The outbreak of the Korean War Jenkins was recommissioned as DDE-447 on 2 November 1951 . She departed San Diego on 25 February 1952 for a training period at Pearl Harbor. Upon completion of training, she arrived at Japan on 12 June; and during the summer she operated with Task Force 77 which provided air support for ground forces in Korea. She engaged in patrol duties off Korea and Taiwan before returning to Pearl Harbor on 5 December.

She operated out of Pearl until 10 November 1953 when she sailed for another Far Eastern tour, returning to Pearl Harbor on 15 June.
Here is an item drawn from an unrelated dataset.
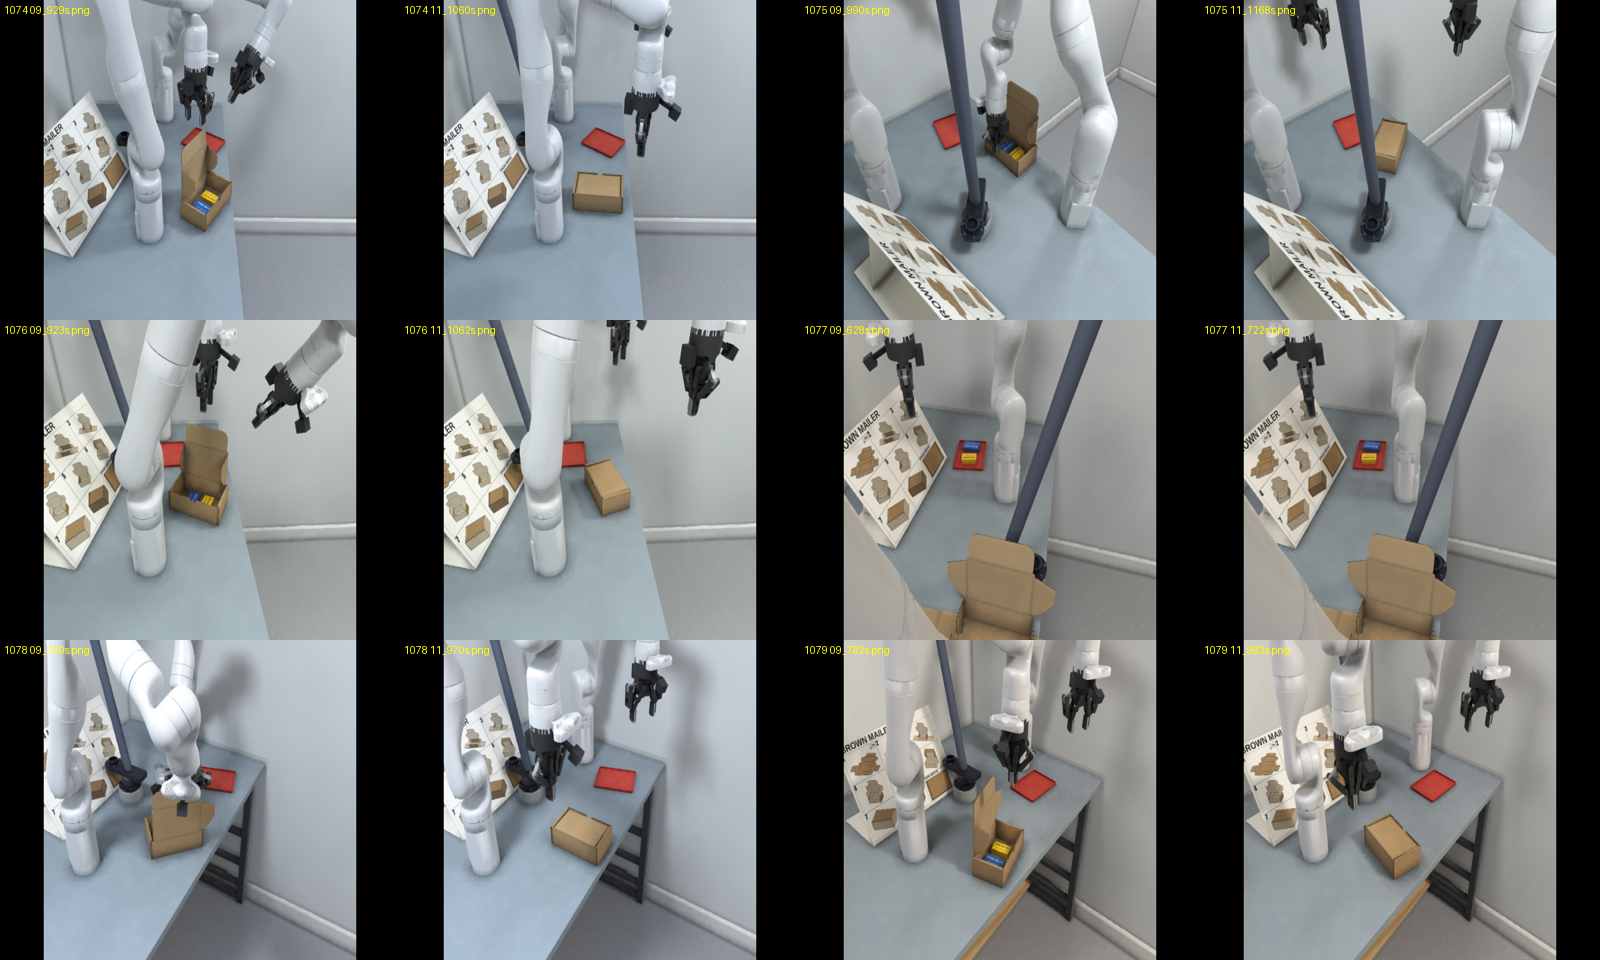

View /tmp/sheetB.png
From 1954 through 1963, Jenkins sailed annually to the Far East for peacekeeping operations with the 7th Fleet. In her 1958 deployment the 7th Fleet was on ready alert, as the Chinese Communists commenced harassment of the Chinese Nationalist islands of Quemoy and Matsu.

During the sixties, the 7th Fleet deployments were of greater importance because of the Communist insurgency in Laos and Vietnam. For the greater part of 1964 and 1965, Jenkins operated out of Pearl Harbor.

Jenkins sailed for the Far East 9 February 1966 and on 21 February was assigned to gunfire support duty and shelled enemy positions to assist Marines fighting in Vietnam, until returning to Pearl Harbor on 22 July.

Jenkins operated in Hawaiian waters until entering U.S. Naval Shipyard at Pearl Harbor on 11 September for a major overhaul which was completed early in 1967. The destroyer then prepared for another deployment in the war zone.

==Honors==
Jenkins received 14 battle stars for World War II service and 1 star for Korean War service.